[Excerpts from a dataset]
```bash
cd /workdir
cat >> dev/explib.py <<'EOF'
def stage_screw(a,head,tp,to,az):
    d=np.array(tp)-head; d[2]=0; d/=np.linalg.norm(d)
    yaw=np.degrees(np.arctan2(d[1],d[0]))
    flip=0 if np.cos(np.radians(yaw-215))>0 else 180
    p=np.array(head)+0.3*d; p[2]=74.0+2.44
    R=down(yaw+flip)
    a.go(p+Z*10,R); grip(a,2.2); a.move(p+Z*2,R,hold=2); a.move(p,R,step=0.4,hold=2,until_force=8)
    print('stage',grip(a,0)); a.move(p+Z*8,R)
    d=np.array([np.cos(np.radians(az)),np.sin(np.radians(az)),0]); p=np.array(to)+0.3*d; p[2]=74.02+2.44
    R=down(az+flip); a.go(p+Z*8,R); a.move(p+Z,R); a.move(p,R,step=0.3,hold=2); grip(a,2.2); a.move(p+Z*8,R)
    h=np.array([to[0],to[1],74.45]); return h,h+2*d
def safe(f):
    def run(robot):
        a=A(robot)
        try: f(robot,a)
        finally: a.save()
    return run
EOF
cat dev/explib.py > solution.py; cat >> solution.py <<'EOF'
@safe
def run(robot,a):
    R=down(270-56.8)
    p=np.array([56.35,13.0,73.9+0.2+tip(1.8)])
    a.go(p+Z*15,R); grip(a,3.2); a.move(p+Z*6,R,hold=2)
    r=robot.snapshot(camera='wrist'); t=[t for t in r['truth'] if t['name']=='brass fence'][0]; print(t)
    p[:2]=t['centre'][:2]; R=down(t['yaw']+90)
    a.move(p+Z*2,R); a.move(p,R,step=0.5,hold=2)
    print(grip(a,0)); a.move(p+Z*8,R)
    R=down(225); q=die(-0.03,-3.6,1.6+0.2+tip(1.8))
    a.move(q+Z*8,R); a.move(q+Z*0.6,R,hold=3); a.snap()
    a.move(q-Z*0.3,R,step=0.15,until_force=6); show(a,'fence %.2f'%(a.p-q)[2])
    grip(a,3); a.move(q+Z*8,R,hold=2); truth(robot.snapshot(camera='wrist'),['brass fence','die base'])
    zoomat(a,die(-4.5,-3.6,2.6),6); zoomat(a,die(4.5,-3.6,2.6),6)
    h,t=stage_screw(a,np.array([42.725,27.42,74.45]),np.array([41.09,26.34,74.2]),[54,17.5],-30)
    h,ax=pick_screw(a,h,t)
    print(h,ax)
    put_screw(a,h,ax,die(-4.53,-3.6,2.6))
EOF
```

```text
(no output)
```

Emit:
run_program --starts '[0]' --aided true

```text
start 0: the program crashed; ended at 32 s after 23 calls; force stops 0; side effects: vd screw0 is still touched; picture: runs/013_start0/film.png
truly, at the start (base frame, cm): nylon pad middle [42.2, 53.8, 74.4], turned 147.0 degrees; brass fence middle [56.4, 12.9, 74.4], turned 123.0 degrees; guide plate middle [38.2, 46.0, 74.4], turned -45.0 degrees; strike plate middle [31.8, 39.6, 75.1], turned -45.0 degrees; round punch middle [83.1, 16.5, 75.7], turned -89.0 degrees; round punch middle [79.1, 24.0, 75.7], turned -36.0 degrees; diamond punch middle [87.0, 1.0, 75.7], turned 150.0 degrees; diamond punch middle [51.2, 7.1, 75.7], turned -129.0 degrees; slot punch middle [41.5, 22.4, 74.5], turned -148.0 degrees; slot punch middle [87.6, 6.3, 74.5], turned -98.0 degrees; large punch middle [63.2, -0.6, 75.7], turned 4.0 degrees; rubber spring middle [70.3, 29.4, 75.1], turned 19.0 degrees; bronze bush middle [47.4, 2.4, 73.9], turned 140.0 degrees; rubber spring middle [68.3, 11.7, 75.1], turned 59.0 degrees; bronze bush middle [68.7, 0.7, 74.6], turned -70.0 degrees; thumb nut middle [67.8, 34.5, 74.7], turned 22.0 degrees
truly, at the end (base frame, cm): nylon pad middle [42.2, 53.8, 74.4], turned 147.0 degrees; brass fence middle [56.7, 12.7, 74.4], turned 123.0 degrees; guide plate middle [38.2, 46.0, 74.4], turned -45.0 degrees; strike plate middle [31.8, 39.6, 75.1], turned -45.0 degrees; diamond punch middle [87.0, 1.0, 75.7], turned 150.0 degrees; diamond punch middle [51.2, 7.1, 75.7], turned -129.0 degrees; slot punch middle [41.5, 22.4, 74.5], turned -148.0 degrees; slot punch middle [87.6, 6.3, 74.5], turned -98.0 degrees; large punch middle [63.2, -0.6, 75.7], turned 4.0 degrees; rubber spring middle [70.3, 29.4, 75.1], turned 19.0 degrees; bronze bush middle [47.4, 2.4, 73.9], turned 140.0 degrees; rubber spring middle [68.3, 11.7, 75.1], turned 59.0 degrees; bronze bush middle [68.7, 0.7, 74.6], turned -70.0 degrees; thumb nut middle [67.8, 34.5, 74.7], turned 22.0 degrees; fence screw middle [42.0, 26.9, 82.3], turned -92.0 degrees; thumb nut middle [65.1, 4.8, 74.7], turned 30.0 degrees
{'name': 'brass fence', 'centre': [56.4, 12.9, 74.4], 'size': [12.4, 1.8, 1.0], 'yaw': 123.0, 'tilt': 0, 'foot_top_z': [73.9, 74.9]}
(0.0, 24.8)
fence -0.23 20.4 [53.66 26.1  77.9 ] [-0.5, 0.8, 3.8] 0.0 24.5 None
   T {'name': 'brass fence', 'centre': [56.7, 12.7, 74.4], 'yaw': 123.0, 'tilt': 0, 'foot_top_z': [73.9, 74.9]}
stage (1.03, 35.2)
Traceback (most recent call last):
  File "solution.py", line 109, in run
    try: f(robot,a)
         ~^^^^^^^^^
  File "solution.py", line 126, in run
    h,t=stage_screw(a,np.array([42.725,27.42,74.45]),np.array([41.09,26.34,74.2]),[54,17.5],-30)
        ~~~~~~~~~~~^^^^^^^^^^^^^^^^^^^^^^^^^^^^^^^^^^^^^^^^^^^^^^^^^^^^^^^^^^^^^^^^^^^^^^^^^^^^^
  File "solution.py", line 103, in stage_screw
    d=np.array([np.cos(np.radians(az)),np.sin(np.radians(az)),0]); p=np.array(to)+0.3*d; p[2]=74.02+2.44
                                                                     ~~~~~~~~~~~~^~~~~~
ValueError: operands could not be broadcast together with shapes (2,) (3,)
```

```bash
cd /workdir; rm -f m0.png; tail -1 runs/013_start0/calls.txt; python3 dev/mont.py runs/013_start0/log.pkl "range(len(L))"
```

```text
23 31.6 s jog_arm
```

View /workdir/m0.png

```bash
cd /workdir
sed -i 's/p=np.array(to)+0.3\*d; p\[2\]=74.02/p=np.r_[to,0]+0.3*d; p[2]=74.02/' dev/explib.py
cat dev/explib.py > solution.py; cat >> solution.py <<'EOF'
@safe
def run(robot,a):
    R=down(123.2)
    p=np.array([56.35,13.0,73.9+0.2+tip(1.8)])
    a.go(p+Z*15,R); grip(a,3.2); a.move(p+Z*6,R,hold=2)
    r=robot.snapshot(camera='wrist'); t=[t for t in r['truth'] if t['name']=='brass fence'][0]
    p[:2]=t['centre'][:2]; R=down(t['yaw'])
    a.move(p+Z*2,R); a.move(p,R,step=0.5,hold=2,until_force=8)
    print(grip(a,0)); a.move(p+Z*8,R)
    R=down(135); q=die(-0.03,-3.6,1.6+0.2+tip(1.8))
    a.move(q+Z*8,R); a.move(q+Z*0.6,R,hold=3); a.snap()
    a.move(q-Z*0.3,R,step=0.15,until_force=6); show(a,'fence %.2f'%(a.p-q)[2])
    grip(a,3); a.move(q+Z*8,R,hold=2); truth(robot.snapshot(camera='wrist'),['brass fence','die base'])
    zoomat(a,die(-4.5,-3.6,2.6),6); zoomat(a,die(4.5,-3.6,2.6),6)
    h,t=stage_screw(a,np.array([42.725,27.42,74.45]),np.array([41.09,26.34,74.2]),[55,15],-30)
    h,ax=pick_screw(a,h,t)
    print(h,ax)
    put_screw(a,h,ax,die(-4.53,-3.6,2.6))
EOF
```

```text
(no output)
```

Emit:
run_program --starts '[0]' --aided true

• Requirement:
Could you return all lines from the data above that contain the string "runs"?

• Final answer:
start 0: the program crashed; ended at 32 s after 23 calls; force stops 0; side effects: vd screw0 is still touched; picture: runs/013_start0/film.png
cd /workdir; rm -f m0.png; tail -1 runs/013_start0/calls.txt; python3 dev/mont.py runs/013_start0/log.pkl "range(len(L))"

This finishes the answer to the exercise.